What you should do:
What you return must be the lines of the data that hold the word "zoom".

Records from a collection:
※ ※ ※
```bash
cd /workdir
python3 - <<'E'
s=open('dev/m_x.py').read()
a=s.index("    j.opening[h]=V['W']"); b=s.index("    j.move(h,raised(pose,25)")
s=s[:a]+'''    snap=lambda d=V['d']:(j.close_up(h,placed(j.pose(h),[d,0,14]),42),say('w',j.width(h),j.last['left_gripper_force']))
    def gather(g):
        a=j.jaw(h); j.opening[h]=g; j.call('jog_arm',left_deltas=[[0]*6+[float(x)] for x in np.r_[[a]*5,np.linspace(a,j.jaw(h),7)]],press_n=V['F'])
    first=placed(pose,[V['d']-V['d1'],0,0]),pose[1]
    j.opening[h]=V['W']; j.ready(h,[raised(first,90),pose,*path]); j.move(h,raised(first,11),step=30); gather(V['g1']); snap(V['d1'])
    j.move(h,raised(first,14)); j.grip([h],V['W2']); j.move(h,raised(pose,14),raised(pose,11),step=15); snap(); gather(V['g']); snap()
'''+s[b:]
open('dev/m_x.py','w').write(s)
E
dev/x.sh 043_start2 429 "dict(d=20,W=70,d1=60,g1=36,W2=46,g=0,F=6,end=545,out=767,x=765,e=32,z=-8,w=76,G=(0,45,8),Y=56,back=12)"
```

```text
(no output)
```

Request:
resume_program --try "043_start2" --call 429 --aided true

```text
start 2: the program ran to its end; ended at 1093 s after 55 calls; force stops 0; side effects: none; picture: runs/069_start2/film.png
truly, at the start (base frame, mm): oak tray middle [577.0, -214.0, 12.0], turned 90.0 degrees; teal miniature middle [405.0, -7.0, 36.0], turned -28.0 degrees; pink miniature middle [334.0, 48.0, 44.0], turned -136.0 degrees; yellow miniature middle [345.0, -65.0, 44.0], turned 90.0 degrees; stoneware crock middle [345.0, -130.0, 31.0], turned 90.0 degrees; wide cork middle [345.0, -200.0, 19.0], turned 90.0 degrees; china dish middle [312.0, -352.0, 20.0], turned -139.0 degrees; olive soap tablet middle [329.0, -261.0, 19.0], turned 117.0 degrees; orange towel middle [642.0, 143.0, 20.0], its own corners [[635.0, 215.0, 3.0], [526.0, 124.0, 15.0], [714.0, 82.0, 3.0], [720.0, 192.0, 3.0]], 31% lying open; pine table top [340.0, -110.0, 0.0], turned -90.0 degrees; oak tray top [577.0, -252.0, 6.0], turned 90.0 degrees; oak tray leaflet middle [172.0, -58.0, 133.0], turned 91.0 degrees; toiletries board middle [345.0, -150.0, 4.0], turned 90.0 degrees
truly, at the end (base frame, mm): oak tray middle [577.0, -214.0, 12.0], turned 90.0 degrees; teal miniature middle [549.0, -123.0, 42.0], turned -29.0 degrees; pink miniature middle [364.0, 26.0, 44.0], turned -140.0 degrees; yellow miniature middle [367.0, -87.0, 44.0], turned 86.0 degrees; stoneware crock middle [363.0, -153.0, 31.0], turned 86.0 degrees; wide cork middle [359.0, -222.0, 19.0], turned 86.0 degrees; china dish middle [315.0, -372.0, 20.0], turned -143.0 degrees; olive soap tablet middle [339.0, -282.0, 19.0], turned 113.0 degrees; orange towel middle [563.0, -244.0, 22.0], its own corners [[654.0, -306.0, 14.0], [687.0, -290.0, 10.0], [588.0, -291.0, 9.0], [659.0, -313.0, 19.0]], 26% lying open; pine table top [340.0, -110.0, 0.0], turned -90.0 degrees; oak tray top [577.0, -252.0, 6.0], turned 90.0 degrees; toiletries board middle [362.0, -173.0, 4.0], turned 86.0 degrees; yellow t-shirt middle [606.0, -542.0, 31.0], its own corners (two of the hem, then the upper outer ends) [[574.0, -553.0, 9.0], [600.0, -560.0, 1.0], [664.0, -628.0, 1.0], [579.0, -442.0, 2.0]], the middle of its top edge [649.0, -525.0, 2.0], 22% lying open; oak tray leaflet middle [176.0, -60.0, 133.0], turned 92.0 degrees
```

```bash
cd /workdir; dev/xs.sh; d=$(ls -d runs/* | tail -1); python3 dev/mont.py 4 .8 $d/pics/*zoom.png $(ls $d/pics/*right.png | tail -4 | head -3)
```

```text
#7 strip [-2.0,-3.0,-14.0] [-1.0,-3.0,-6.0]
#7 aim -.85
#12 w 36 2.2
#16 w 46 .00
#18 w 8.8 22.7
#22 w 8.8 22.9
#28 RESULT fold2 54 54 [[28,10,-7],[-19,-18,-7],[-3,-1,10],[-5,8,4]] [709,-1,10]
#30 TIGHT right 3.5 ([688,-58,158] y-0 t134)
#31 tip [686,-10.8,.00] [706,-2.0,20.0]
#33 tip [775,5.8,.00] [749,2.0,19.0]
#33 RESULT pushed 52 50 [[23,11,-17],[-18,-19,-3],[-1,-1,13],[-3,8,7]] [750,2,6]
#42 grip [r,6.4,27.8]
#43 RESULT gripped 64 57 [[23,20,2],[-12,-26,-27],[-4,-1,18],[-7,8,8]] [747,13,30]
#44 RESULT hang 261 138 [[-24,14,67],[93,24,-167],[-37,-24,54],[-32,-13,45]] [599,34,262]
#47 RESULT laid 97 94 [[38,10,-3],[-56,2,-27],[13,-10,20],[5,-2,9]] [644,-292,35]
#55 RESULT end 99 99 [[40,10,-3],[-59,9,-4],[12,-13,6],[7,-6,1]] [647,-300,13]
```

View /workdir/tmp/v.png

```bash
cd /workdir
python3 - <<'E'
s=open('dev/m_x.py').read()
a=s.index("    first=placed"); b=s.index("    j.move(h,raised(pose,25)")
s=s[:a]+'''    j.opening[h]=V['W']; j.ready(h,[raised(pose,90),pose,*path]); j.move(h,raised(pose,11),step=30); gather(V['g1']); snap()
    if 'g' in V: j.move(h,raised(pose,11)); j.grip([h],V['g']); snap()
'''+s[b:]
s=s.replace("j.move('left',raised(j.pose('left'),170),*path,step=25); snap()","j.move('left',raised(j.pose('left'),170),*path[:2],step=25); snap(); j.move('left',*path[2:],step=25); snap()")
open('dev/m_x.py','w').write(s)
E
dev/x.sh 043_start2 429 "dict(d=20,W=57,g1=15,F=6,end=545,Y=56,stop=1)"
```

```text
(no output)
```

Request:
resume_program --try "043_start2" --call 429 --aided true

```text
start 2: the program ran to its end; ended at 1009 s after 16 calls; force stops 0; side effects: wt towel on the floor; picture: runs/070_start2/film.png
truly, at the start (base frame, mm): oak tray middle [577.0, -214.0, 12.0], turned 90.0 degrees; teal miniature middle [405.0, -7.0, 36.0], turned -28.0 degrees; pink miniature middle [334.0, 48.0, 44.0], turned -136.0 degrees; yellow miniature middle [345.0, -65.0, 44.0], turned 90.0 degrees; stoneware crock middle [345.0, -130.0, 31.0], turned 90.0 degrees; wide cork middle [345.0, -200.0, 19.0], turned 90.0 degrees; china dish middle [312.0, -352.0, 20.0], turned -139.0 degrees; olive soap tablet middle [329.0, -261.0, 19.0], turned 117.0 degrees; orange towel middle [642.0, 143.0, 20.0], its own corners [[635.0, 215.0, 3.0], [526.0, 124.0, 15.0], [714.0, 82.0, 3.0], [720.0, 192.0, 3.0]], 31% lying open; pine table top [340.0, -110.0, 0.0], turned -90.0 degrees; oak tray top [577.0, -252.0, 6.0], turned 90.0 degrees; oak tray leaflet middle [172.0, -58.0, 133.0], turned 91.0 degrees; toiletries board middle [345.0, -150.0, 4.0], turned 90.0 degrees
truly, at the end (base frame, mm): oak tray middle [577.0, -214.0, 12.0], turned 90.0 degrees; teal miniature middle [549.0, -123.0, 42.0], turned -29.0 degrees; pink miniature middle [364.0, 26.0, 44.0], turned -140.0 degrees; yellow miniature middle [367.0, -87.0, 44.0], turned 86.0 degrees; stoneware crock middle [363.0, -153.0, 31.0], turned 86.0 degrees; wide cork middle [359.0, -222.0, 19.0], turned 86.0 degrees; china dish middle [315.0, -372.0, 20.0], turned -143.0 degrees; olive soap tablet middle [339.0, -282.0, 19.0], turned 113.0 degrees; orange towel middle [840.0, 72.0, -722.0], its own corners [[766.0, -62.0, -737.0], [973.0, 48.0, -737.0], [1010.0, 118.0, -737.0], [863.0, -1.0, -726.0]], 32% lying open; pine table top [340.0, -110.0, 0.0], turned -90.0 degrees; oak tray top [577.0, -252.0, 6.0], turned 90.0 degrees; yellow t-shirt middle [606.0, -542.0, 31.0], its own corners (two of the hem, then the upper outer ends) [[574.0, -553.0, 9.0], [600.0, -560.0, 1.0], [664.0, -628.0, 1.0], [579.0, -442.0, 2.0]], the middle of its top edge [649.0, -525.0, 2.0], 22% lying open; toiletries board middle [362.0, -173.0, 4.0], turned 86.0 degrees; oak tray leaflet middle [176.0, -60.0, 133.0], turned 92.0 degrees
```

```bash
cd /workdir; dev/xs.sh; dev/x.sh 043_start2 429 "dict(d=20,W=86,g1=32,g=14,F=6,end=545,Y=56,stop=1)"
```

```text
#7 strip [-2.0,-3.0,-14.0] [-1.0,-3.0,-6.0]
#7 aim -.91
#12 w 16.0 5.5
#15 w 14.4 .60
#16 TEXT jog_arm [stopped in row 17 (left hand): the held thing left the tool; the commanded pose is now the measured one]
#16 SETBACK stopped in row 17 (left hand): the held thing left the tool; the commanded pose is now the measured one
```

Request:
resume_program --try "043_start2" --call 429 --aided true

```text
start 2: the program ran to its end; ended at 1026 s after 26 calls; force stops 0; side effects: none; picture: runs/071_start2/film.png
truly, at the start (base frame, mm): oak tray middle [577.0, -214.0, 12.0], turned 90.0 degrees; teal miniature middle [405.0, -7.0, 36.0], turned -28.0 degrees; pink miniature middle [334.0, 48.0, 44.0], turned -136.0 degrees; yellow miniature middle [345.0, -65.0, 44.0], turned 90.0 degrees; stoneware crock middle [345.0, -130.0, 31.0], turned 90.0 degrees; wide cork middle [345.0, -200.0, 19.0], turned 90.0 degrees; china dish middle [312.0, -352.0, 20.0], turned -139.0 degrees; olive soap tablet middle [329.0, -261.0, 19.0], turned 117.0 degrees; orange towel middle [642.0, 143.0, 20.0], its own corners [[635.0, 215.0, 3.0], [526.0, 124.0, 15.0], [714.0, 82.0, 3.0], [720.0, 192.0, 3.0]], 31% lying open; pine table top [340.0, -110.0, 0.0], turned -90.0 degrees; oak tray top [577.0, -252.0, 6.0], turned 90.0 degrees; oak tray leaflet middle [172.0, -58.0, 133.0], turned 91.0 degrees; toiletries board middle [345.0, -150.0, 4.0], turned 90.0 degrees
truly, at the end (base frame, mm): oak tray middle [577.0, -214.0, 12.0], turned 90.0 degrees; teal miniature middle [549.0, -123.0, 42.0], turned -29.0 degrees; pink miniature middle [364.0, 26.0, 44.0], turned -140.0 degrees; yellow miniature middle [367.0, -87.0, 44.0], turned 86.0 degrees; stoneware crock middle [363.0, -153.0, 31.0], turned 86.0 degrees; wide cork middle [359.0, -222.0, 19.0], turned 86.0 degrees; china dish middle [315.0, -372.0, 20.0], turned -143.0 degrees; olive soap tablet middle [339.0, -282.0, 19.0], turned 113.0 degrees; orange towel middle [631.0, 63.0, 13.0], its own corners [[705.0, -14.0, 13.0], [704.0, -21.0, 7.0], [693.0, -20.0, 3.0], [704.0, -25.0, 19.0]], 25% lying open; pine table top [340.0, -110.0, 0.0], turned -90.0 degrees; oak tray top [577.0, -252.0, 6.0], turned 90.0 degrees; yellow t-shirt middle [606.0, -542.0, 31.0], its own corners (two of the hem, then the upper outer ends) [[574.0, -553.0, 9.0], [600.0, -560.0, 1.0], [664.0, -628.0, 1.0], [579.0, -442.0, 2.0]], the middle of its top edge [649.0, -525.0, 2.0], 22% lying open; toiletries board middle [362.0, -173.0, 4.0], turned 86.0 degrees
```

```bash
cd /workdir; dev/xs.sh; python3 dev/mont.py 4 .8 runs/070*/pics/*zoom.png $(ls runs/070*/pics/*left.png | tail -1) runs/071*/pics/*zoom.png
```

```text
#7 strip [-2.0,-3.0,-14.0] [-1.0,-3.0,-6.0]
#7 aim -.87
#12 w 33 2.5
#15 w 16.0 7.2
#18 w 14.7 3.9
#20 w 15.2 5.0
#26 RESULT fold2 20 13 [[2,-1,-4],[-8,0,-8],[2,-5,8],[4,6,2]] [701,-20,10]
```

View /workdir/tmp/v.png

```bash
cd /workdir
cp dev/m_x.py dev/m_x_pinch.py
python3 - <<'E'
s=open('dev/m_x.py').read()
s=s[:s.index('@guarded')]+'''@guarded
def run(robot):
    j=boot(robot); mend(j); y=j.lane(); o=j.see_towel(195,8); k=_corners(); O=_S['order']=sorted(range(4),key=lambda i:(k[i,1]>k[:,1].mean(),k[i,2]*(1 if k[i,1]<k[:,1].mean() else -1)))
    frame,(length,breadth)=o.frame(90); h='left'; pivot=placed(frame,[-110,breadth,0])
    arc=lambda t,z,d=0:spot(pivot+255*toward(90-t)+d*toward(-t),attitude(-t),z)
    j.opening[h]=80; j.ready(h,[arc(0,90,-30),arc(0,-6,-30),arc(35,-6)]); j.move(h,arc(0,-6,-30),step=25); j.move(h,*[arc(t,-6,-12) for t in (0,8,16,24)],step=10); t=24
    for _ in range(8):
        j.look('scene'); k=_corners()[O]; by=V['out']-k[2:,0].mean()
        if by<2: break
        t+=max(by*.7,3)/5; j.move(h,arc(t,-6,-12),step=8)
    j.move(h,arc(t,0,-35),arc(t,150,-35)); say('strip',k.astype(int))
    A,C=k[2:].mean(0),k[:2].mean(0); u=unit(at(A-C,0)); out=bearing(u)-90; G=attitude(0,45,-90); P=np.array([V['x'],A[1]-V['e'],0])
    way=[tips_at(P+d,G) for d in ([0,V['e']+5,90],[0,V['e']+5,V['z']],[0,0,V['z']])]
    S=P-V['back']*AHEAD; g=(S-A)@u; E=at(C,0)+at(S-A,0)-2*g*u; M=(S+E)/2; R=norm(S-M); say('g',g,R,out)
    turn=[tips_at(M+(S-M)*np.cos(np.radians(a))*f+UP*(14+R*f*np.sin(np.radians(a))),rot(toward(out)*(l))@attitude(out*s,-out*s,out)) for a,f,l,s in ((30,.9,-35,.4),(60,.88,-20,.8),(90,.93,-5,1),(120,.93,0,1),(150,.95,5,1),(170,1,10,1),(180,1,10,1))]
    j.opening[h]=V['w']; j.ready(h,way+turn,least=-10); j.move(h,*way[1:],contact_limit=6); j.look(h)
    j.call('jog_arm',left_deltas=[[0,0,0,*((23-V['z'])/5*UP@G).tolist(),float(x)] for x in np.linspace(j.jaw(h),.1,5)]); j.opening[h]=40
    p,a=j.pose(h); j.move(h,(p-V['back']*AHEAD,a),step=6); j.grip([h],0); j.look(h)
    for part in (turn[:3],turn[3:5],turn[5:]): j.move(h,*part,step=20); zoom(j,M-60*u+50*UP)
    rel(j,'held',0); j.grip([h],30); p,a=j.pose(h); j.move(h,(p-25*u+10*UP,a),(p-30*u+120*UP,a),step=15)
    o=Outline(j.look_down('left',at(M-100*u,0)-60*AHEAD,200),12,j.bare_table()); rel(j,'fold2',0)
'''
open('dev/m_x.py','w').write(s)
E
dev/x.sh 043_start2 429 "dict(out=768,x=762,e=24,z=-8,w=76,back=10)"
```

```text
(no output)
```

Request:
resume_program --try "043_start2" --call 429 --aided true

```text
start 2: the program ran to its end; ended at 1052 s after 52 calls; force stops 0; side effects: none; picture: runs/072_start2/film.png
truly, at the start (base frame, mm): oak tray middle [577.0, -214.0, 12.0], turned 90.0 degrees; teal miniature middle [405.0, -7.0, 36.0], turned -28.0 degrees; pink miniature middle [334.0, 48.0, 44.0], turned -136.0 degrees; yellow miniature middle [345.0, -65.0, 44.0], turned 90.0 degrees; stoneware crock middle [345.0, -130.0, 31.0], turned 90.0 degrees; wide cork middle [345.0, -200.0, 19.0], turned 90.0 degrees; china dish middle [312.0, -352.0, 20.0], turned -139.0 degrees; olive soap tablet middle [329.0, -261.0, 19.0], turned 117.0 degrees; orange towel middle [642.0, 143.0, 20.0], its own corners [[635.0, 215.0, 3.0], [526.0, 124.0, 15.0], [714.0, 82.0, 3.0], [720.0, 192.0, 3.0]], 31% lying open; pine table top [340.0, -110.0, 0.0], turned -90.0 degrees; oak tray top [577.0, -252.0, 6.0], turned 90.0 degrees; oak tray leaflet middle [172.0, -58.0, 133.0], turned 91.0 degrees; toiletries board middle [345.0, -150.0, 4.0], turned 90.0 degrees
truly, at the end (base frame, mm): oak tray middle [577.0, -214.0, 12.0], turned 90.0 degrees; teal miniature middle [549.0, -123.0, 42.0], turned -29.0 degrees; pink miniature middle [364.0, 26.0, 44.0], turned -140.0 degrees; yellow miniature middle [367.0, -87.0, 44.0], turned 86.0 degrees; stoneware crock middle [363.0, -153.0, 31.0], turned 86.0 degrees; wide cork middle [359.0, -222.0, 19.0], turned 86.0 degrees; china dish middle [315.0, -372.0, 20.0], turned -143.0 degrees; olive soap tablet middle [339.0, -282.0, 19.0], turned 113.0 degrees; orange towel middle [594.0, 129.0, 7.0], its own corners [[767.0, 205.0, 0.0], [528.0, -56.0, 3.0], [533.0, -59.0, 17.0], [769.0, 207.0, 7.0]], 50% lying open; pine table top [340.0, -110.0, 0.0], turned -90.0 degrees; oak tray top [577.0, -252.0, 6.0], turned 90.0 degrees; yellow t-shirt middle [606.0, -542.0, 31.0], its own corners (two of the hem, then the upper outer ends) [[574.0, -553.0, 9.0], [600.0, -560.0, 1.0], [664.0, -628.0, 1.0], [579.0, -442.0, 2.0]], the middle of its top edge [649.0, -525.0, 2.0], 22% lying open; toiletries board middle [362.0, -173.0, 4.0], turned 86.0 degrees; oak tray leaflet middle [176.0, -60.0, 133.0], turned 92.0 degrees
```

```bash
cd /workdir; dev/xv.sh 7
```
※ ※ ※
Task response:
cd /workdir; dev/xs.sh; d=$(ls -d runs/* | tail -1); python3 dev/mont.py 4 .8 $d/pics/*zoom.png $(ls $d/pics/*right.png | tail -4 | head -3)
cd /workdir; dev/xs.sh; python3 dev/mont.py 4 .8 runs/070*/pics/*zoom.png $(ls runs/070*/pics/*left.png | tail -1) runs/071*/pics/*zoom.png
    for part in (turn[:3],turn[3:5],turn[5:]): j.move(h,*part,step=20); zoom(j,M-60*u+50*UP)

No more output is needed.